10 posts tagged environment
Over the weekend, the heavens opened up and poured into the dry summer soil of the Delmarva Peninsula. The entirety of Sunday was a cacophony of thunder rumbles and lightning blasts, all underscored by the rushing patter of inches and inches of water falling. A fragment of a hurricane was stalled over us, and for hours, the furies of the weather continued unabated by an eye or a twinkle of sunshine.

From our little hill, in the slightly elevated part of the upper Eastern Shore, all was safe, if saturated. But an hour south, in Talbot County, some incredibly dramatic events unfolding, precipitated of course by the day’s seemingly endless precipitation.

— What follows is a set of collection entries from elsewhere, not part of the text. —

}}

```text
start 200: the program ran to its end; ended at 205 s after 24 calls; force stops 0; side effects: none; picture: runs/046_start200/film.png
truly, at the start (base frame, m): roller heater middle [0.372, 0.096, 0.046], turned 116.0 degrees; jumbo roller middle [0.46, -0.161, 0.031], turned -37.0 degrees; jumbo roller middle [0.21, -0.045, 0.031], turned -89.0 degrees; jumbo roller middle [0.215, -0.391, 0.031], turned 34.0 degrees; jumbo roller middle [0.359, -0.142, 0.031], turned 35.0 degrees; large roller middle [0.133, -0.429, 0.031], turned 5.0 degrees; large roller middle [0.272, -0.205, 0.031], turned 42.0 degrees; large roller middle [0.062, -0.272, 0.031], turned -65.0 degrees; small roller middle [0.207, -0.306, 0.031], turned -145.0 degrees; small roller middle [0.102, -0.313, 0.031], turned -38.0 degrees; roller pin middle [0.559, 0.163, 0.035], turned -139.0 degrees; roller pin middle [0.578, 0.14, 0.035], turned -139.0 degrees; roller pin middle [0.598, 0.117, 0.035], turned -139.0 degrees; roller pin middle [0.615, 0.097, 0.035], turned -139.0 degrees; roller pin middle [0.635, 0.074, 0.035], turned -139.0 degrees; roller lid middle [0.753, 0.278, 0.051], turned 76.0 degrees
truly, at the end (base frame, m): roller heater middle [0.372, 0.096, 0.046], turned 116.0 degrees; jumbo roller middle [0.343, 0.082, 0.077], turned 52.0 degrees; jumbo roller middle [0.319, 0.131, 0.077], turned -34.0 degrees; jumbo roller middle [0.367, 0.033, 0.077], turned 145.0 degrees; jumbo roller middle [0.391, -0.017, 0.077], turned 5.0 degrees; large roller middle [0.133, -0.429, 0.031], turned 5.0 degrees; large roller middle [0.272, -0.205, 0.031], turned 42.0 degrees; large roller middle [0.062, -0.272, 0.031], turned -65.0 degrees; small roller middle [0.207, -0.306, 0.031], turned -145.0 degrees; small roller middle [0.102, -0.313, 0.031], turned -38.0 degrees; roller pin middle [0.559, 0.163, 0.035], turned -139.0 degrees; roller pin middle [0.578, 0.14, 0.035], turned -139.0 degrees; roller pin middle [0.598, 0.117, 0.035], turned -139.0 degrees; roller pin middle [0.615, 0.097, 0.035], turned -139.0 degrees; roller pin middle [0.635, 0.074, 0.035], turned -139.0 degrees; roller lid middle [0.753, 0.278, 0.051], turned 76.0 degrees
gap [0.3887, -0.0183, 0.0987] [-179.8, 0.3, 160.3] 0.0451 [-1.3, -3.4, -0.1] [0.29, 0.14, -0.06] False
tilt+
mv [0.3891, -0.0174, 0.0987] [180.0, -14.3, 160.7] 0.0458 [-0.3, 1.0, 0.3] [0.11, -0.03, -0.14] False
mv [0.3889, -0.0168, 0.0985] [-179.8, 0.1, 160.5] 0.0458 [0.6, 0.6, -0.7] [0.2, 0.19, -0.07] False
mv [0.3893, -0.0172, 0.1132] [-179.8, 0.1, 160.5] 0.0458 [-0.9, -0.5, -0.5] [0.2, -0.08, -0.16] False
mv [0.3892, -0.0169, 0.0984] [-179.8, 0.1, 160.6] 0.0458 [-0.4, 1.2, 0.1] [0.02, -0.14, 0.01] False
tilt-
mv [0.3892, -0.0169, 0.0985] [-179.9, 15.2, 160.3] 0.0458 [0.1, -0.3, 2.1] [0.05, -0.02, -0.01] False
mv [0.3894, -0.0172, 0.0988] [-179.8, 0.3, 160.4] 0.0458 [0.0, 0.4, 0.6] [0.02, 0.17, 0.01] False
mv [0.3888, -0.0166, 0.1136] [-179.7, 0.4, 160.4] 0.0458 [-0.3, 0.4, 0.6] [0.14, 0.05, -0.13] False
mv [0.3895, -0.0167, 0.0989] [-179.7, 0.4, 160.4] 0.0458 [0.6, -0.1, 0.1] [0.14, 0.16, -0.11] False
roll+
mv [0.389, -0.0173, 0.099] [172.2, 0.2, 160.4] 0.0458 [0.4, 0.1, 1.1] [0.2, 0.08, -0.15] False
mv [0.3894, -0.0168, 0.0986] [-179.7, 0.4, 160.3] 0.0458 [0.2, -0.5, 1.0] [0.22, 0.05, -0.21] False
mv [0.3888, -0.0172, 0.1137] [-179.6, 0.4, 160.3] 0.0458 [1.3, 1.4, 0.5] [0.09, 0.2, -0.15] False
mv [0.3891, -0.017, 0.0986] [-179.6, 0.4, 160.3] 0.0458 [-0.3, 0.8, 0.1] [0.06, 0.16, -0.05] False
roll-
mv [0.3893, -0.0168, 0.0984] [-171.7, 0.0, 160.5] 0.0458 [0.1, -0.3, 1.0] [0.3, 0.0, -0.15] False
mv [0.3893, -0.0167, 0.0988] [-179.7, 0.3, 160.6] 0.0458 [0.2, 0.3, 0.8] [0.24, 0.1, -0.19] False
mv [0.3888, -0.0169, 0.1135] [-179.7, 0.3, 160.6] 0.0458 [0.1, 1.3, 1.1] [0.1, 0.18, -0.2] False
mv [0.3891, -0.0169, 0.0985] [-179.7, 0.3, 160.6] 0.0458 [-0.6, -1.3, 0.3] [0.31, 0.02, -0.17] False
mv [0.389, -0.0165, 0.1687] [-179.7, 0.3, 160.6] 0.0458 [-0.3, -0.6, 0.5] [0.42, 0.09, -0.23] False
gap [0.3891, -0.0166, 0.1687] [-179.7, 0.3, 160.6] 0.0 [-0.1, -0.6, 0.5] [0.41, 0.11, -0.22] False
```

Photo courtesy of the Talbot Spy.
In Easton, Maryland, just about the mid-point of the Eastern Shore, it was raining too- but in wet, wild torrents, that submerged the town in 8 inches of water and rising. Cars were stranded, with waves from the flooding runoff lapping at their windows. Drivers were rescued, as the town’s arteries surged and overflowed with rainwater that bypassed the usual storm drains and instead created temporary rivers where the traffic usually flowed.

Photo courtesy of the Talbot Spy.
Farther south, in St. Michaels (home of the Chesapeake Bay Maritime Museum), the rain had also swamped the low-lying town. People gamely plowed through the rushing water, attempting (bravely or foolhardily, depending on how you look at it) to go about business as usual as if a foot of water wasn’t obscuring their passage.
This storm was certainly an unusual occurrence for the Eastern Shore- and particularly this summer, when much of the state suffered drought conditions and record-breaking temperatures for much of the sultry summer months. For weeks, it seemed as if the only sign of rain was the constant presence of a veil of humidity, softening the edges of the horizon with a suffocating wetness.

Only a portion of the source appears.